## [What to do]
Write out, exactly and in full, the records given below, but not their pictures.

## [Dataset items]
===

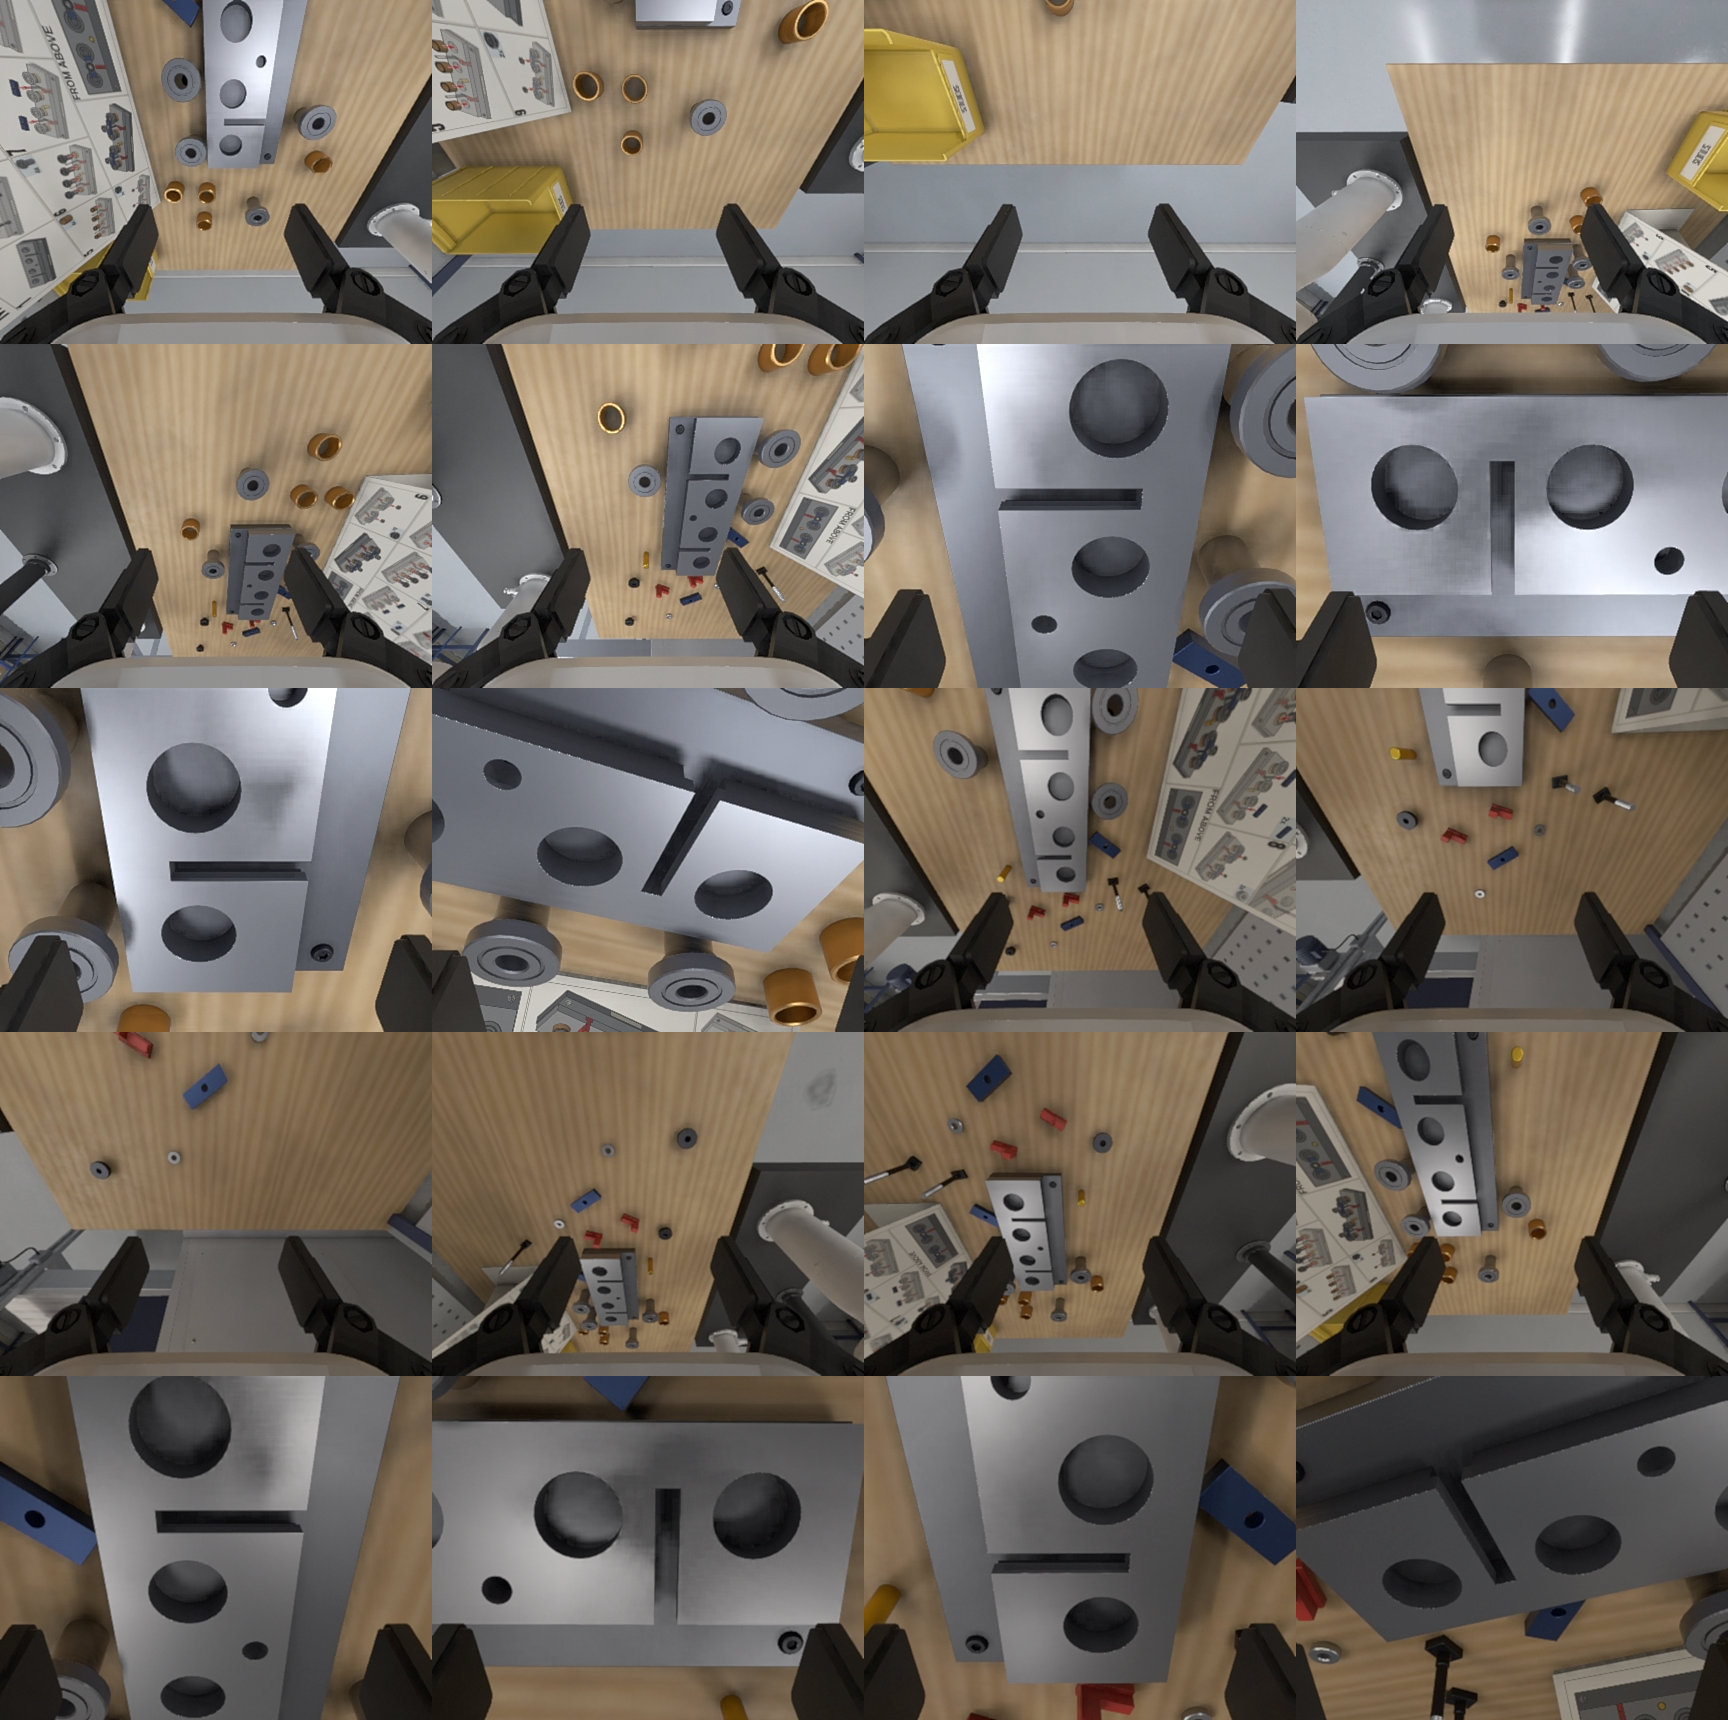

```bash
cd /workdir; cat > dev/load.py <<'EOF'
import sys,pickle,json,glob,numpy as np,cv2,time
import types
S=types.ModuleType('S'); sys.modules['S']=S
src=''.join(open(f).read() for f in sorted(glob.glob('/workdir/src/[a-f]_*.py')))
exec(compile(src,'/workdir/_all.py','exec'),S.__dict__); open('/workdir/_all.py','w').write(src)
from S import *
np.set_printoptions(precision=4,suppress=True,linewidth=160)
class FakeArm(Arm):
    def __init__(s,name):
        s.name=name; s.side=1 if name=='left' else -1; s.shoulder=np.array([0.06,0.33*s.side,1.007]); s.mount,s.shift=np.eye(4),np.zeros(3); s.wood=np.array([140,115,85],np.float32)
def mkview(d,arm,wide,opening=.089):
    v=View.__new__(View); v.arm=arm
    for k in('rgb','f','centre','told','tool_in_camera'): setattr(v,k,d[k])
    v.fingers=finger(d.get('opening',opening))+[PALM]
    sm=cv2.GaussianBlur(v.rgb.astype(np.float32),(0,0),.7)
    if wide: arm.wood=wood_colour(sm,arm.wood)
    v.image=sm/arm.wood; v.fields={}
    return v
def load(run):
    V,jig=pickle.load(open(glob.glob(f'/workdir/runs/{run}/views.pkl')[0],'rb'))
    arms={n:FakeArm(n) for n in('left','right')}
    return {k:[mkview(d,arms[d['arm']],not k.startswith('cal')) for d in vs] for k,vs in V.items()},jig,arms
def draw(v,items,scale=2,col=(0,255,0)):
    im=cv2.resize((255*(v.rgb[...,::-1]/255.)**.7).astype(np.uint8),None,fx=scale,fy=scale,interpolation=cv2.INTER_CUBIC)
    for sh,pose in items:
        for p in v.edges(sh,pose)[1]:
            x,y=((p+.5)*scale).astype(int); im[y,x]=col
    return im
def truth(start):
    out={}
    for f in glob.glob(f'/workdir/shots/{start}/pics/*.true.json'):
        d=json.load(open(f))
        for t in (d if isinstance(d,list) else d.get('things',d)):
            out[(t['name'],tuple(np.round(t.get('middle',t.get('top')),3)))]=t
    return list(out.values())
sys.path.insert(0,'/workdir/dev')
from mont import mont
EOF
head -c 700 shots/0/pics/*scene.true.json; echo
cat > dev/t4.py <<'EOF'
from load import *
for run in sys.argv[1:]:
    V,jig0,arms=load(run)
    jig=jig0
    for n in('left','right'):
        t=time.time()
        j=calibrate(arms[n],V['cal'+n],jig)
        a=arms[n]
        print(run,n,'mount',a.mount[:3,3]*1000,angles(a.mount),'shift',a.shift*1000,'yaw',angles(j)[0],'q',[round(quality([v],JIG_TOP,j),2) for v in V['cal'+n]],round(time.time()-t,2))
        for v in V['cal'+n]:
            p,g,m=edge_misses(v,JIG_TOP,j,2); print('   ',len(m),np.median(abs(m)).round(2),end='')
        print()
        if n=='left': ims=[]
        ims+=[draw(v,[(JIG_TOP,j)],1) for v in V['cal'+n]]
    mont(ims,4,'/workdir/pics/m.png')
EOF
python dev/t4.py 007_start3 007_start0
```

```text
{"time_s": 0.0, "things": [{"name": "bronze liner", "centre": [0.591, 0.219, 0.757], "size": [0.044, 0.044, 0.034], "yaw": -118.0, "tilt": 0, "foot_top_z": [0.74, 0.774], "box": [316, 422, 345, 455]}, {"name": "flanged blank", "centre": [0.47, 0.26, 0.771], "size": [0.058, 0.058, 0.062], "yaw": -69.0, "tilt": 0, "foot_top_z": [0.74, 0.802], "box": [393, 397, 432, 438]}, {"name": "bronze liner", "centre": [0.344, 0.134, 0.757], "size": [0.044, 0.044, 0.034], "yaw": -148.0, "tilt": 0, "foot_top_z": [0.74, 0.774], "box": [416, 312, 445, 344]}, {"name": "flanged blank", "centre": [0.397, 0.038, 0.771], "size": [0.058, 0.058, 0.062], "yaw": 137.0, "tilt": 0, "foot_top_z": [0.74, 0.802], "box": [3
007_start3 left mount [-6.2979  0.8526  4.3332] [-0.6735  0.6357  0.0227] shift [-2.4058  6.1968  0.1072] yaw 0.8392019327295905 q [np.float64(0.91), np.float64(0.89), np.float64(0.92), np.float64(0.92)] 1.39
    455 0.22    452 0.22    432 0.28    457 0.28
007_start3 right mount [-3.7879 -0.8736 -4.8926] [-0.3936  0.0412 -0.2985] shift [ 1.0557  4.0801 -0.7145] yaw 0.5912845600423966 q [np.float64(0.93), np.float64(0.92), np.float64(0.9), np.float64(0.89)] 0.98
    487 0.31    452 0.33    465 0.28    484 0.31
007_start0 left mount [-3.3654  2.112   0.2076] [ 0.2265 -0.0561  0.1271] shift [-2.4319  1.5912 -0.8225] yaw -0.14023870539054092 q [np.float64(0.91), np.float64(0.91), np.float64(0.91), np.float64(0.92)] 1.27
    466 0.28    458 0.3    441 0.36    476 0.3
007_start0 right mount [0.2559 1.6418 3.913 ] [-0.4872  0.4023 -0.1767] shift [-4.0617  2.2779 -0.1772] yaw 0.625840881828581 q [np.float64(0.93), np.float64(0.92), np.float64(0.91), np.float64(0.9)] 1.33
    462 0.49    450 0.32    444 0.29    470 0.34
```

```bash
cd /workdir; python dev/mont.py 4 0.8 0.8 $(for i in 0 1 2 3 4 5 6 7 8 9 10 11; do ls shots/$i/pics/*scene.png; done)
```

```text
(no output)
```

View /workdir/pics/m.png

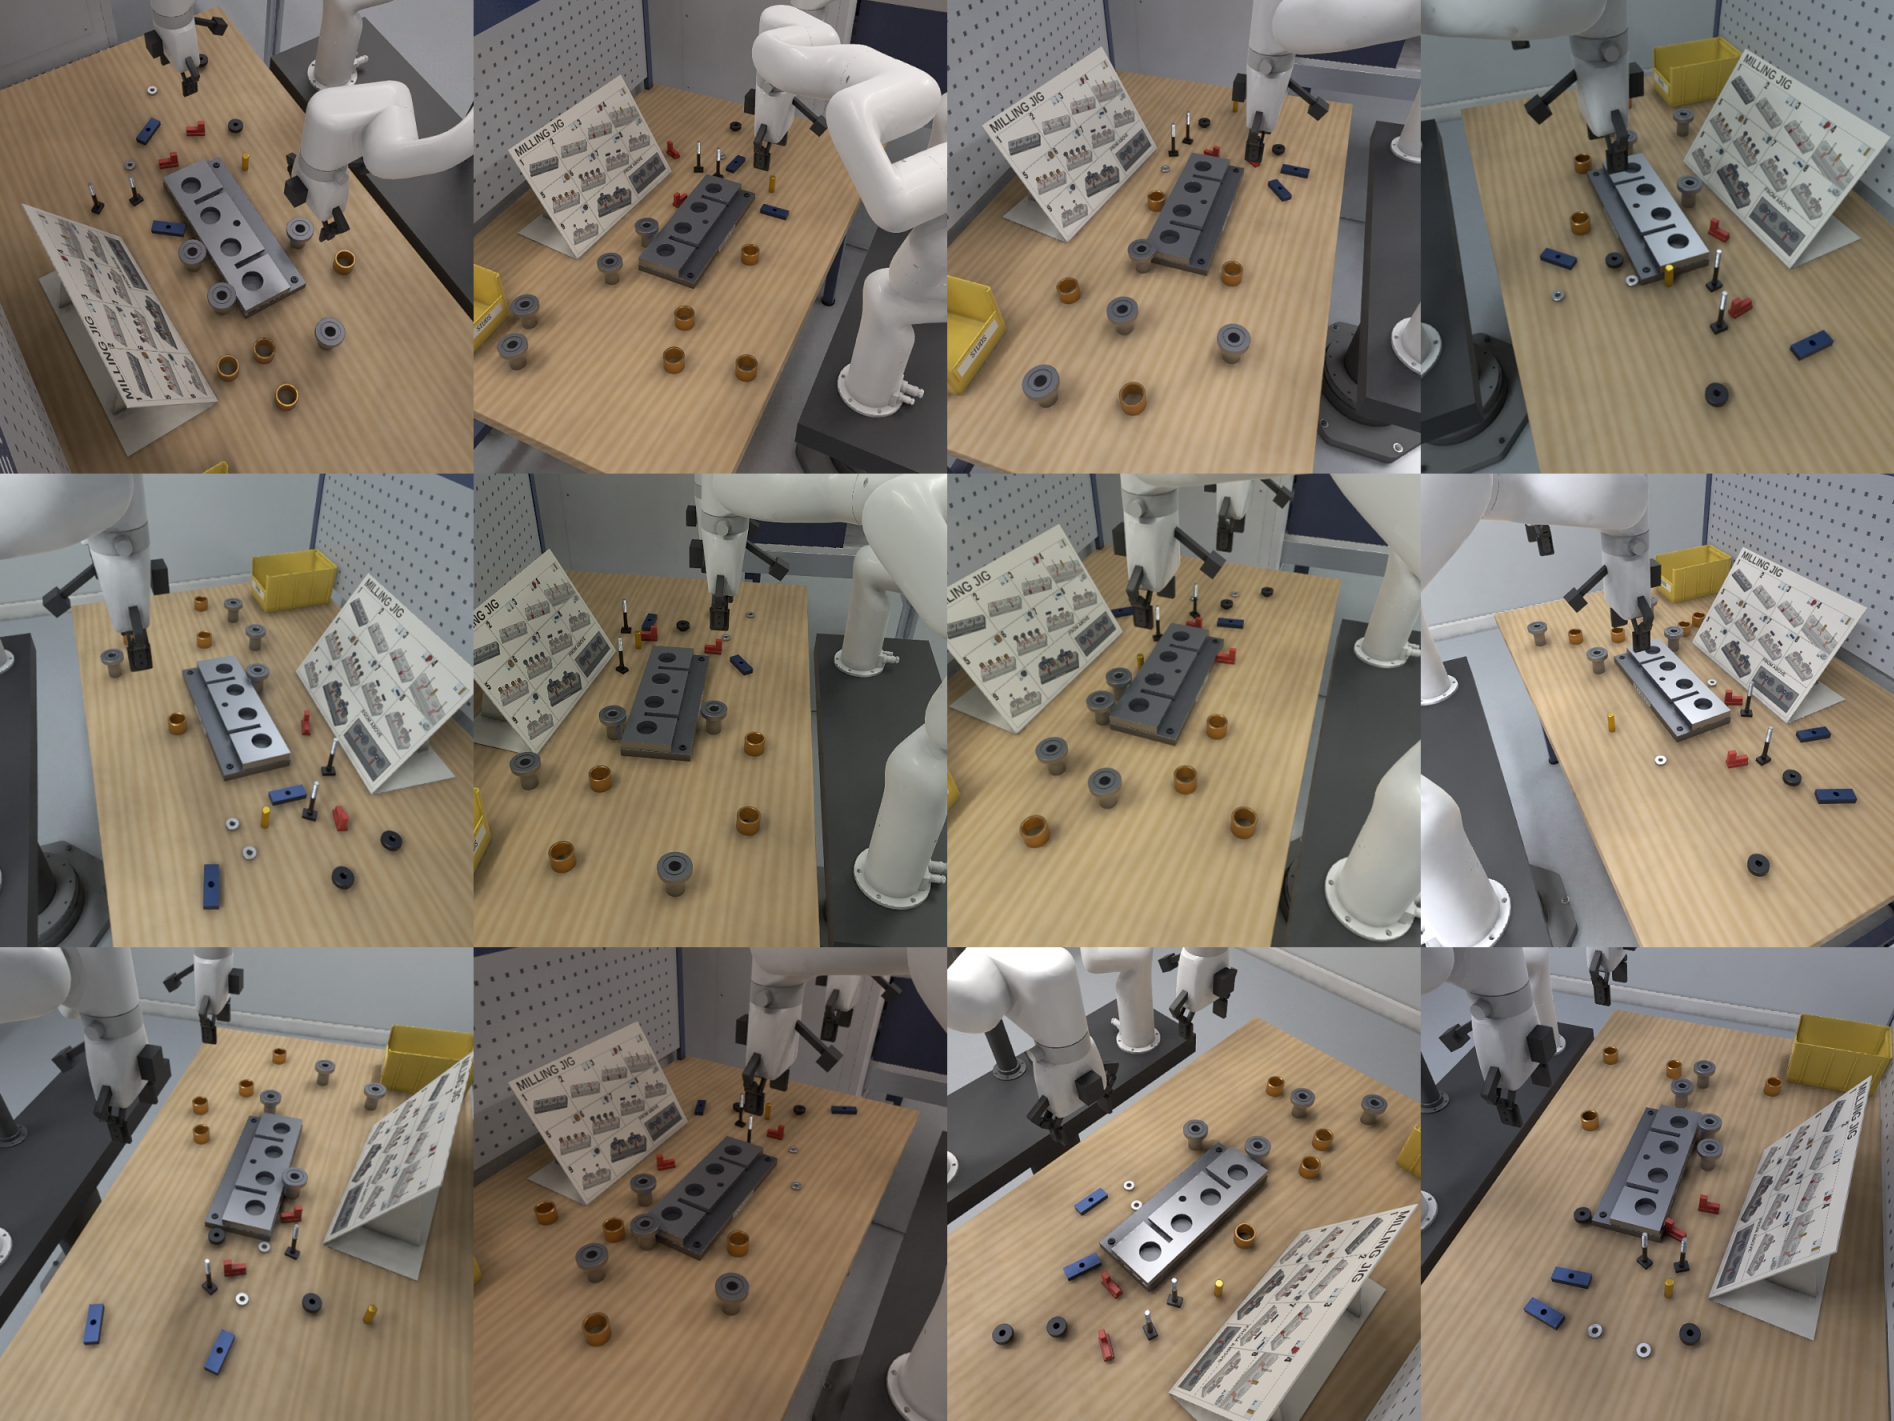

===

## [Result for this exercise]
```bash
cd /workdir; cat > dev/load.py <<'EOF'
import sys,pickle,json,glob,numpy as np,cv2,time
import types
S=types.ModuleType('S'); sys.modules['S']=S
src=''.join(open(f).read() for f in sorted(glob.glob('/workdir/src/[a-f]_*.py')))
exec(compile(src,'/workdir/_all.py','exec'),S.__dict__); open('/workdir/_all.py','w').write(src)
from S import *
np.set_printoptions(precision=4,suppress=True,linewidth=160)
class FakeArm(Arm):
    def __init__(s,name):
        s.name=name; s.side=1 if name=='left' else -1; s.shoulder=np.array([0.06,0.33*s.side,1.007]); s.mount,s.shift=np.eye(4),np.zeros(3); s.wood=np.array([140,115,85],np.float32)
def mkview(d,arm,wide,opening=.089):
    v=View.__new__(View); v.arm=arm
    for k in('rgb','f','centre','told','tool_in_camera'): setattr(v,k,d[k])
    v.fingers=finger(d.get('opening',opening))+[PALM]
    sm=cv2.GaussianBlur(v.rgb.astype(np.float32),(0,0),.7)
    if wide: arm.wood=wood_colour(sm,arm.wood)
    v.image=sm/arm.wood; v.fields={}
    return v
def load(run):
    V,jig=pickle.load(open(glob.glob(f'/workdir/runs/{run}/views.pkl')[0],'rb'))
    arms={n:FakeArm(n) for n in('left','right')}
    return {k:[mkview(d,arms[d['arm']],not k.startswith('cal')) for d in vs] for k,vs in V.items()},jig,arms
def draw(v,items,scale=2,col=(0,255,0)):
    im=cv2.resize((255*(v.rgb[...,::-1]/255.)**.7).astype(np.uint8),None,fx=scale,fy=scale,interpolation=cv2.INTER_CUBIC)
    for sh,pose in items:
        for p in v.edges(sh,pose)[1]:
            x,y=((p+.5)*scale).astype(int); im[y,x]=col
    return im
def truth(start):
    out={}
    for f in glob.glob(f'/workdir/shots/{start}/pics/*.true.json'):
        d=json.load(open(f))
        for t in (d if isinstance(d,list) else d.get('things',d)):
            out[(t['name'],tuple(np.round(t.get('middle',t.get('top')),3)))]=t
    return list(out.values())
sys.path.insert(0,'/workdir/dev')
from mont import mont
EOF
head -c 700 shots/0/pics/*scene.true.json; echo
cat > dev/t4.py <<'EOF'
from load import *
for run in sys.argv[1:]:
    V,jig0,arms=load(run)
    jig=jig0
    for n in('left','right'):
        t=time.time()
        j=calibrate(arms[n],V['cal'+n],jig)
        a=arms[n]
        print(run,n,'mount',a.mount[:3,3]*1000,angles(a.mount),'shift',a.shift*1000,'yaw',angles(j)[0],'q',[round(quality([v],JIG_TOP,j),2) for v in V['cal'+n]],round(time.time()-t,2))
        for v in V['cal'+n]:
            p,g,m=edge_misses(v,JIG_TOP,j,2); print('   ',len(m),np.median(abs(m)).round(2),end='')
        print()
        if n=='left': ims=[]
        ims+=[draw(v,[(JIG_TOP,j)],1) for v in V['cal'+n]]
    mont(ims,4,'/workdir/pics/m.png')
EOF
python dev/t4.py 007_start3 007_start0
```

```text
{"time_s": 0.0, "things": [{"name": "bronze liner", "centre": [0.591, 0.219, 0.757], "size": [0.044, 0.044, 0.034], "yaw": -118.0, "tilt": 0, "foot_top_z": [0.74, 0.774], "box": [316, 422, 345, 455]}, {"name": "flanged blank", "centre": [0.47, 0.26, 0.771], "size": [0.058, 0.058, 0.062], "yaw": -69.0, "tilt": 0, "foot_top_z": [0.74, 0.802], "box": [393, 397, 432, 438]}, {"name": "bronze liner", "centre": [0.344, 0.134, 0.757], "size": [0.044, 0.044, 0.034], "yaw": -148.0, "tilt": 0, "foot_top_z": [0.74, 0.774], "box": [416, 312, 445, 344]}, {"name": "flanged blank", "centre": [0.397, 0.038, 0.771], "size": [0.058, 0.058, 0.062], "yaw": 137.0, "tilt": 0, "foot_top_z": [0.74, 0.802], "box": [3
007_start3 left mount [-6.2979  0.8526  4.3332] [-0.6735  0.6357  0.0227] shift [-2.4058  6.1968  0.1072] yaw 0.8392019327295905 q [np.float64(0.91), np.float64(0.89), np.float64(0.92), np.float64(0.92)] 1.39
    455 0.22    452 0.22    432 0.28    457 0.28
007_start3 right mount [-3.7879 -0.8736 -4.8926] [-0.3936  0.0412 -0.2985] shift [ 1.0557  4.0801 -0.7145] yaw 0.5912845600423966 q [np.float64(0.93), np.float64(0.92), np.float64(0.9), np.float64(0.89)] 0.98
    487 0.31    452 0.33    465 0.28    484 0.31
007_start0 left mount [-3.3654  2.112   0.2076] [ 0.2265 -0.0561  0.1271] shift [-2.4319  1.5912 -0.8225] yaw -0.14023870539054092 q [np.float64(0.91), np.float64(0.91), np.float64(0.91), np.float64(0.92)] 1.27
    466 0.28    458 0.3    441 0.36    476 0.3
007_start0 right mount [0.2559 1.6418 3.913 ] [-0.4872  0.4023 -0.1767] shift [-4.0617  2.2779 -0.1772] yaw 0.625840881828581 q [np.float64(0.93), np.float64(0.92), np.float64(0.91), np.float64(0.9)] 1.33
    462 0.49    450 0.32    444 0.29    470 0.34
```

```bash
cd /workdir; python dev/mont.py 4 0.8 0.8 $(for i in 0 1 2 3 4 5 6 7 8 9 10 11; do ls shots/$i/pics/*scene.png; done)
```

```text
(no output)
```

View /workdir/pics/m.png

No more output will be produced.